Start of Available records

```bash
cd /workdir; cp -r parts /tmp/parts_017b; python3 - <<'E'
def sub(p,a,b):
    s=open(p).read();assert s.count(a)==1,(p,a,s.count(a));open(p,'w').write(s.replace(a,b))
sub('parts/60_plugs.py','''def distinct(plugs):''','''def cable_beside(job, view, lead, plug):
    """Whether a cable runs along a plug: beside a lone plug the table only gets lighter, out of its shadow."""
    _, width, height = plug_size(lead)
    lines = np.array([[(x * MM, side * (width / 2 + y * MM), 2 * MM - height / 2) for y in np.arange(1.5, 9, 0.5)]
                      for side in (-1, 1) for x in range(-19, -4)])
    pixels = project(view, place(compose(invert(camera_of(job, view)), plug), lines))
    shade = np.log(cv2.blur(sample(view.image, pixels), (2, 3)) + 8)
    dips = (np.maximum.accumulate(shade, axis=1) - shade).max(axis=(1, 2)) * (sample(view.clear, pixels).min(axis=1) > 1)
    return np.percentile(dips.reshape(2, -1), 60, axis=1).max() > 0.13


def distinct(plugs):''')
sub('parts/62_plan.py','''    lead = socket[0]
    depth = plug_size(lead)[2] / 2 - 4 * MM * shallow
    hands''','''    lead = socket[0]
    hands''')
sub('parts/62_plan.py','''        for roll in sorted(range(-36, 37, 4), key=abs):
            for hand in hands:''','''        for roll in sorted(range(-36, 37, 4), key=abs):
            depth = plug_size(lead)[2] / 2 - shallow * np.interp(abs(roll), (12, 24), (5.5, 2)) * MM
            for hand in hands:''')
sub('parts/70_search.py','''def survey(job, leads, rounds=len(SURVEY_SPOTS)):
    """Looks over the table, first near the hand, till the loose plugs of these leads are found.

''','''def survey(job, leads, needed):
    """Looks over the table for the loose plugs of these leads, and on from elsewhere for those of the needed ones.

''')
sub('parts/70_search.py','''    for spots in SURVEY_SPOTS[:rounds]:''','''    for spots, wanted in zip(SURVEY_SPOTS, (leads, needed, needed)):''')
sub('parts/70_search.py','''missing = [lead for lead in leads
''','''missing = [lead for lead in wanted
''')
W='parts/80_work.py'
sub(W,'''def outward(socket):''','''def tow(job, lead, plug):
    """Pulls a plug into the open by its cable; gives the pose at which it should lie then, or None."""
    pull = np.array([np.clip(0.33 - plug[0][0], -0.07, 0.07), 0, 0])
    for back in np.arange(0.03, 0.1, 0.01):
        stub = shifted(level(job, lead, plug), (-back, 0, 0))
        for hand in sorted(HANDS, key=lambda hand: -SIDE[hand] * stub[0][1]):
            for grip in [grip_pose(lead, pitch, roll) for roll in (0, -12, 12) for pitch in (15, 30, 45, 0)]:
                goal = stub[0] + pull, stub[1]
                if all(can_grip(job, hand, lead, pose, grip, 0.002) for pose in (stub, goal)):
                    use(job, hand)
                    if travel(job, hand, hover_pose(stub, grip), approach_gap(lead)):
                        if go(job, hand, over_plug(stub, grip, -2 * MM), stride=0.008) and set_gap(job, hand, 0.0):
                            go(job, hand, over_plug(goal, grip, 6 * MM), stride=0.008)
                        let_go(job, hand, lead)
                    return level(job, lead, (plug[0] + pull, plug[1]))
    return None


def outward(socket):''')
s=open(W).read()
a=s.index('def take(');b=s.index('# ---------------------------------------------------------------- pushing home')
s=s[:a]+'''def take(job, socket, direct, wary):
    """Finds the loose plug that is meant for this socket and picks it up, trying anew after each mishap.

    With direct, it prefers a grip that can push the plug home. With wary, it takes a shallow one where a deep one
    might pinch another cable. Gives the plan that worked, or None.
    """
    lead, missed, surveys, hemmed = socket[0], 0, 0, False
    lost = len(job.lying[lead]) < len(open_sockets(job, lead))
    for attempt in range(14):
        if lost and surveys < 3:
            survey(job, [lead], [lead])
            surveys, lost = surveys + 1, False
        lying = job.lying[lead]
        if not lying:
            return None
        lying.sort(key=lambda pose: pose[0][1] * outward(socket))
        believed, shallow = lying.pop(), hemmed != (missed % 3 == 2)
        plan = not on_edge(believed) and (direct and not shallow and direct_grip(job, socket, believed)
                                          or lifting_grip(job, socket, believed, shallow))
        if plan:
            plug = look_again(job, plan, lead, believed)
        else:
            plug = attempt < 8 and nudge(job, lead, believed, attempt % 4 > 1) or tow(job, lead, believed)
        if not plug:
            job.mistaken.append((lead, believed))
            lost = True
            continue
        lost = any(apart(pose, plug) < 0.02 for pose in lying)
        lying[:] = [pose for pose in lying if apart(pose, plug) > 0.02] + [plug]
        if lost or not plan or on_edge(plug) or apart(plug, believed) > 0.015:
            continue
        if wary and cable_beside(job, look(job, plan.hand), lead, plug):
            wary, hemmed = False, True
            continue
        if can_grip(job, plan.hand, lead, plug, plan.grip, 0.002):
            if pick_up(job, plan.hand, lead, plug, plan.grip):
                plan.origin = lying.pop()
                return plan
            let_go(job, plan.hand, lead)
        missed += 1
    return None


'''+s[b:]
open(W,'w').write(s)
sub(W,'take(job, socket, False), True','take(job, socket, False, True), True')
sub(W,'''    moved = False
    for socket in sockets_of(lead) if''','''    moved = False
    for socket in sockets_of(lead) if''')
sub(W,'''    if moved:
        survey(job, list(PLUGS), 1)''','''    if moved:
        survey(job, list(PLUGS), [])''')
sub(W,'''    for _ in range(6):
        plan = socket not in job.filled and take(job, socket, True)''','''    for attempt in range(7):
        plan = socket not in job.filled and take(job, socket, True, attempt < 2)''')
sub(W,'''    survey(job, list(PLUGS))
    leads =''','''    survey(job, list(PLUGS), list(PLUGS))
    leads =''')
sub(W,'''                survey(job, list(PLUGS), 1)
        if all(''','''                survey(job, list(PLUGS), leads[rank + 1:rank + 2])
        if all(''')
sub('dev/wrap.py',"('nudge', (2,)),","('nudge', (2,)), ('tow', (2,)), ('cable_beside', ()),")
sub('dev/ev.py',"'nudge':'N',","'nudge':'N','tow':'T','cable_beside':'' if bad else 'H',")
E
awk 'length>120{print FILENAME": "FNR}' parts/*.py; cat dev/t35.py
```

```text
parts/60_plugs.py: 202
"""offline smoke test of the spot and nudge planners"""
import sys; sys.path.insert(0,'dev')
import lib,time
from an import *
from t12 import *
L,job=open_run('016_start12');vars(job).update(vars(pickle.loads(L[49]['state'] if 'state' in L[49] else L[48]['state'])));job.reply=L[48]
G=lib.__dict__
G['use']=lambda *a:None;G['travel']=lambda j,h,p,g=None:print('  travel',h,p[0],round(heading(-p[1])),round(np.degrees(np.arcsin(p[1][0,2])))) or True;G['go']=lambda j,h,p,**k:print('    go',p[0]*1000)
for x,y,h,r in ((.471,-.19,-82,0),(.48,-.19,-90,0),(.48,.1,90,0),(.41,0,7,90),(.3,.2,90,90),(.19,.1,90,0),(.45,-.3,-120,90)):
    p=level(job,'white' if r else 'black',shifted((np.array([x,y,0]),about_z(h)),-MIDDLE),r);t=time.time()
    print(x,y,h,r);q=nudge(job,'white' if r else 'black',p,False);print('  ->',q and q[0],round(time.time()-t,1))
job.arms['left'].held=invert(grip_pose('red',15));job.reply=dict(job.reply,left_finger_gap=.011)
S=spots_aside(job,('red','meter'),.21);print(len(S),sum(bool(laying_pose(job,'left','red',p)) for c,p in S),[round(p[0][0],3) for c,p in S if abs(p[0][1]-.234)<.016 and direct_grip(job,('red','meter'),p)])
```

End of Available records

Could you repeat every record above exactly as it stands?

```bash
cd /workdir; cp -r parts /tmp/parts_017b; python3 - <<'E'
def sub(p,a,b):
    s=open(p).read();assert s.count(a)==1,(p,a,s.count(a));open(p,'w').write(s.replace(a,b))
sub('parts/60_plugs.py','''def distinct(plugs):''','''def cable_beside(job, view, lead, plug):
    """Whether a cable runs along a plug: beside a lone plug the table only gets lighter, out of its shadow."""
    _, width, height = plug_size(lead)
    lines = np.array([[(x * MM, side * (width / 2 + y * MM), 2 * MM - height / 2) for y in np.arange(1.5, 9, 0.5)]
                      for side in (-1, 1) for x in range(-19, -4)])
    pixels = project(view, place(compose(invert(camera_of(job, view)), plug), lines))
    shade = np.log(cv2.blur(sample(view.image, pixels), (2, 3)) + 8)
    dips = (np.maximum.accumulate(shade, axis=1) - shade).max(axis=(1, 2)) * (sample(view.clear, pixels).min(axis=1) > 1)
    return np.percentile(dips.reshape(2, -1), 60, axis=1).max() > 0.13


def distinct(plugs):''')
sub('parts/62_plan.py','''    lead = socket[0]
    depth = plug_size(lead)[2] / 2 - 4 * MM * shallow
    hands''','''    lead = socket[0]
    hands''')
sub('parts/62_plan.py','''        for roll in sorted(range(-36, 37, 4), key=abs):
            for hand in hands:''','''        for roll in sorted(range(-36, 37, 4), key=abs):
            depth = plug_size(lead)[2] / 2 - shallow * np.interp(abs(roll), (12, 24), (5.5, 2)) * MM
            for hand in hands:''')
sub('parts/70_search.py','''def survey(job, leads, rounds=len(SURVEY_SPOTS)):
    """Looks over the table, first near the hand, till the loose plugs of these leads are found.

''','''def survey(job, leads, needed):
    """Looks over the table for the loose plugs of these leads, and on from elsewhere for those of the needed ones.

''')
sub('parts/70_search.py','''    for spots in SURVEY_SPOTS[:rounds]:''','''    for spots, wanted in zip(SURVEY_SPOTS, (leads, needed, needed)):''')
sub('parts/70_search.py','''missing = [lead for lead in leads
''','''missing = [lead for lead in wanted
''')
W='parts/80_work.py'
sub(W,'''def outward(socket):''','''def tow(job, lead, plug):
    """Pulls a plug into the open by its cable; gives the pose at which it should lie then, or None."""
    pull = np.array([np.clip(0.33 - plug[0][0], -0.07, 0.07), 0, 0])
    for back in np.arange(0.03, 0.1, 0.01):
        stub = shifted(level(job, lead, plug), (-back, 0, 0))
        for hand in sorted(HANDS, key=lambda hand: -SIDE[hand] * stub[0][1]):
            for grip in [grip_pose(lead, pitch, roll) for roll in (0, -12, 12) for pitch in (15, 30, 45, 0)]:
                goal = stub[0] + pull, stub[1]
                if all(can_grip(job, hand, lead, pose, grip, 0.002) for pose in (stub, goal)):
                    use(job, hand)
                    if travel(job, hand, hover_pose(stub, grip), approach_gap(lead)):
                        if go(job, hand, over_plug(stub, grip, -2 * MM), stride=0.008) and set_gap(job, hand, 0.0):
                            go(job, hand, over_plug(goal, grip, 6 * MM), stride=0.008)
                        let_go(job, hand, lead)
                    return level(job, lead, (plug[0] + pull, plug[1]))
    return None


def outward(socket):''')
s=open(W).read()
a=s.index('def take(');b=s.index('# ---------------------------------------------------------------- pushing home')
s=s[:a]+'''def take(job, socket, direct, wary):
    """Finds the loose plug that is meant for this socket and picks it up, trying anew after each mishap.

    With direct, it prefers a grip that can push the plug home. With wary, it takes a shallow one where a deep one
    might pinch another cable. Gives the plan that worked, or None.
    """
    lead, missed, surveys, hemmed = socket[0], 0, 0, False
    lost = len(job.lying[lead]) < len(open_sockets(job, lead))
    for attempt in range(14):
        if lost and surveys < 3:
            survey(job, [lead], [lead])
            surveys, lost = surveys + 1, False
        lying = job.lying[lead]
        if not lying:
            return None
        lying.sort(key=lambda pose: pose[0][1] * outward(socket))
        believed, shallow = lying.pop(), hemmed != (missed % 3 == 2)
        plan = not on_edge(believed) and (direct and not shallow and direct_grip(job, socket, believed)
                                          or lifting_grip(job, socket, believed, shallow))
        if plan:
            plug = look_again(job, plan, lead, believed)
        else:
            plug = attempt < 8 and nudge(job, lead, believed, attempt % 4 > 1) or tow(job, lead, believed)
        if not plug:
            job.mistaken.append((lead, believed))
            lost = True
            continue
        lost = any(apart(pose, plug) < 0.02 for pose in lying)
        lying[:] = [pose for pose in lying if apart(pose, plug) > 0.02] + [plug]
        if lost or not plan or on_edge(plug) or apart(plug, believed) > 0.015:
            continue
        if wary and cable_beside(job, look(job, plan.hand), lead, plug):
            wary, hemmed = False, True
            continue
        if can_grip(job, plan.hand, lead, plug, plan.grip, 0.002):
            if pick_up(job, plan.hand, lead, plug, plan.grip):
                plan.origin = lying.pop()
                return plan
            let_go(job, plan.hand, lead)
        missed += 1
    return None


'''+s[b:]
open(W,'w').write(s)
sub(W,'take(job, socket, False), True','take(job, socket, False, True), True')
sub(W,'''    moved = False
    for socket in sockets_of(lead) if''','''    moved = False
    for socket in sockets_of(lead) if''')
sub(W,'''    if moved:
        survey(job, list(PLUGS), 1)''','''    if moved:
        survey(job, list(PLUGS), [])''')
sub(W,'''    for _ in range(6):
        plan = socket not in job.filled and take(job, socket, True)''','''    for attempt in range(7):
        plan = socket not in job.filled and take(job, socket, True, attempt < 2)''')
sub(W,'''    survey(job, list(PLUGS))
    leads =''','''    survey(job, list(PLUGS), list(PLUGS))
    leads =''')
sub(W,'''                survey(job, list(PLUGS), 1)
        if all(''','''                survey(job, list(PLUGS), leads[rank + 1:rank + 2])
        if all(''')
sub('dev/wrap.py',"('nudge', (2,)),","('nudge', (2,)), ('tow', (2,)), ('cable_beside', ()),")
sub('dev/ev.py',"'nudge':'N',","'nudge':'N','tow':'T','cable_beside':'' if bad else 'H',")
E
awk 'length>120{print FILENAME": "FNR}' parts/*.py; cat dev/t35.py
```

```text
parts/60_plugs.py: 202
"""offline smoke test of the spot and nudge planners"""
import sys; sys.path.insert(0,'dev')
import lib,time
from an import *
from t12 import *
L,job=open_run('016_start12');vars(job).update(vars(pickle.loads(L[49]['state'] if 'state' in L[49] else L[48]['state'])));job.reply=L[48]
G=lib.__dict__
G['use']=lambda *a:None;G['travel']=lambda j,h,p,g=None:print('  travel',h,p[0],round(heading(-p[1])),round(np.degrees(np.arcsin(p[1][0,2])))) or True;G['go']=lambda j,h,p,**k:print('    go',p[0]*1000)
for x,y,h,r in ((.471,-.19,-82,0),(.48,-.19,-90,0),(.48,.1,90,0),(.41,0,7,90),(.3,.2,90,90),(.19,.1,90,0),(.45,-.3,-120,90)):
    p=level(job,'white' if r else 'black',shifted((np.array([x,y,0]),about_z(h)),-MIDDLE),r);t=time.time()
    print(x,y,h,r);q=nudge(job,'white' if r else 'black',p,False);print('  ->',q and q[0],round(time.time()-t,1))
job.arms['left'].held=invert(grip_pose('red',15));job.reply=dict(job.reply,left_finger_gap=.011)
S=spots_aside(job,('red','meter'),.21);print(len(S),sum(bool(laying_pose(job,'left','red',p)) for c,p in S),[round(p[0][0],3) for c,p in S if abs(p[0][1]-.234)<.016 and direct_grip(job,('red','meter'),p)])
```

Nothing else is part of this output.